When we mention the Sydney Swans instant images of forward Barry Hall and two times Brownlow Medalist Adam Goodes springs promptly to mind along with other Swans stars in O’Loughlan, and Spida Everitt. However one of the most valued players inside the inner sanctum of the Swans is their co-captain Brett Kirk. Not a darling of the media (in fact I struggled to find any articles on him on the net) he is one of those players; who leads by example, is super-courageous and plays with great passion and commitment. Often used as a run-with player, he usually wins more possessions than his opponent and is a very influential player.

http://www.news.com.au/common/imagedata/0,,5777072,00.jpg

Brett Kirk, Co-captain of the 2005 premiership side. Best and fairest in 2007.

Essential Facts:

Jumper Number: 31
Height and Weight 184cm 80kg
DOB 25/10/1976
Recruited from: North Albury (NSW)
(Player Profile from Wikipedia)

Kirk set an example as one of the hardest work-horses in the AFL in 2007, ranking highly in contested possessions, tackles and clearances. He finished with at least 20 disposals in 17 of his 23 games and had a purple-patch from Rounds 10-16, averaging 27 disposals, seven tackles, 10 groundball-gets and seven clearances. He's built a reputation as one of the best in-and-under players of the competition. While starting off his career as a tagger, Kirk has turned himself into one of Sydney’s most prolific ball winners.

Kirk’s development reminds me of Boyd, he is a really solid player without being spectacular. He initially commenced on the rookie list and struggled to get a regular game. Critically he has very limited athletic ability and poor kicking skills, but makes full use of every single inch of his ability. Kirk isn’t necessarily as naturally skilled or talented as other swans players but he more than makes up for it with his commitment to the team

Kirk has extremely good hands in close and is able to complete amazingly off-the-ball stuff and tries to help out a team mate in trouble whenever possible. Also has an astute football sense and ability to read the game that allows him to shut out players with far more athletic ability than what he actually possesses. Kirk is a midfielder that can lock down on the opposition's best midfield player while winning plenty of useful possessions, and in particularly clearances, on his own. Sydney’s cramping style of play particularly suits Kirk abilities.

Kirk’s ability to dominate in the centre has been assisted through the play of the formidable rucking duo of Everitt and Jolley who rotate resting in the forward line where they are particularly damaging.
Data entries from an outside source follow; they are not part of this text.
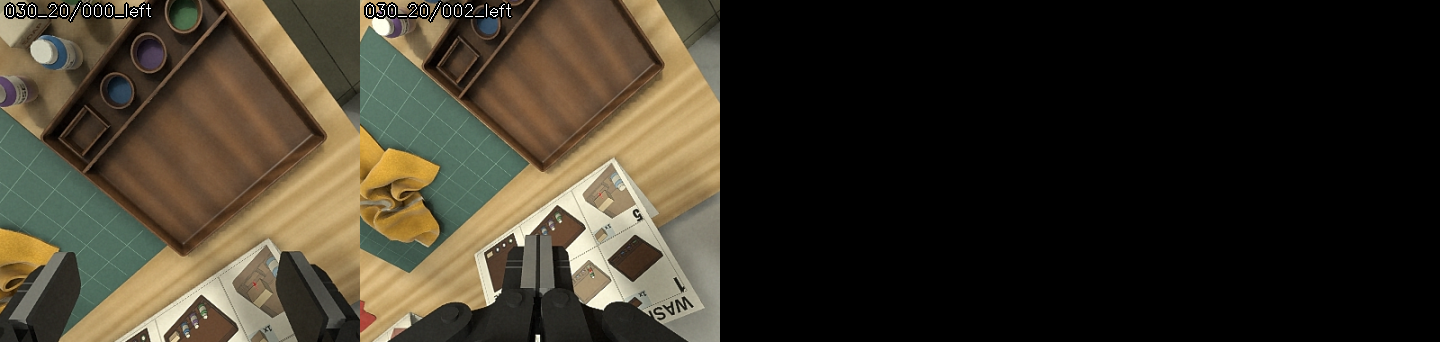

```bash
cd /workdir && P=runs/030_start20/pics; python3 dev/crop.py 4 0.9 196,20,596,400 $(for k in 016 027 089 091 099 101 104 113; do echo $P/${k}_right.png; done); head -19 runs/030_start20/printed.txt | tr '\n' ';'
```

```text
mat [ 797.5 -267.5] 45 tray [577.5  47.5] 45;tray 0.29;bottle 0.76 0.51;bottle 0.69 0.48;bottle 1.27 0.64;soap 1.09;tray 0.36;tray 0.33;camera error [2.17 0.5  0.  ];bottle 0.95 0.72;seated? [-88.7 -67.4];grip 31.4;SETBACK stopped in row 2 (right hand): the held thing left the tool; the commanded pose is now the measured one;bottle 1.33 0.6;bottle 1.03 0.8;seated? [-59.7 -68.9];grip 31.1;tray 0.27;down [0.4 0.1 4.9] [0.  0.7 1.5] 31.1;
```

Kirk is the player who will bob up with a short kick or a smart handpass to set up a goal for a team-mate and in this way is one of the most damaging and influential Sydney player. Like our own Westy you find Kirk at the bottom of every pile with his hands firmly on the ball.

In our last outing against the Swans, Kirk played on an out of form Westy who was then carrying a niggling injury. Westy, arguably the greatest Bulldog midfielder of all time was uncharacteristically shut down by Kirk. Kirk restricted Westy to only six touches in the first half when the game was still to be won and only allowing him another 10 touches in the second half when the game was already out of reach.


WOOF Analysis

I dread the dour tight contest of the Sydney games. When they are not flooding they are playing close, tough contested man on man football, restricting our run and controlling the centre bounces and the stoppages. Playing at the small SCG does not help our cause much either. Sydney historically have dictated the terms of play to us since our last win against them in round 8, 2002. Our last outing against them in 2007 we only scored 8.5 (57) against their 15.10 (100).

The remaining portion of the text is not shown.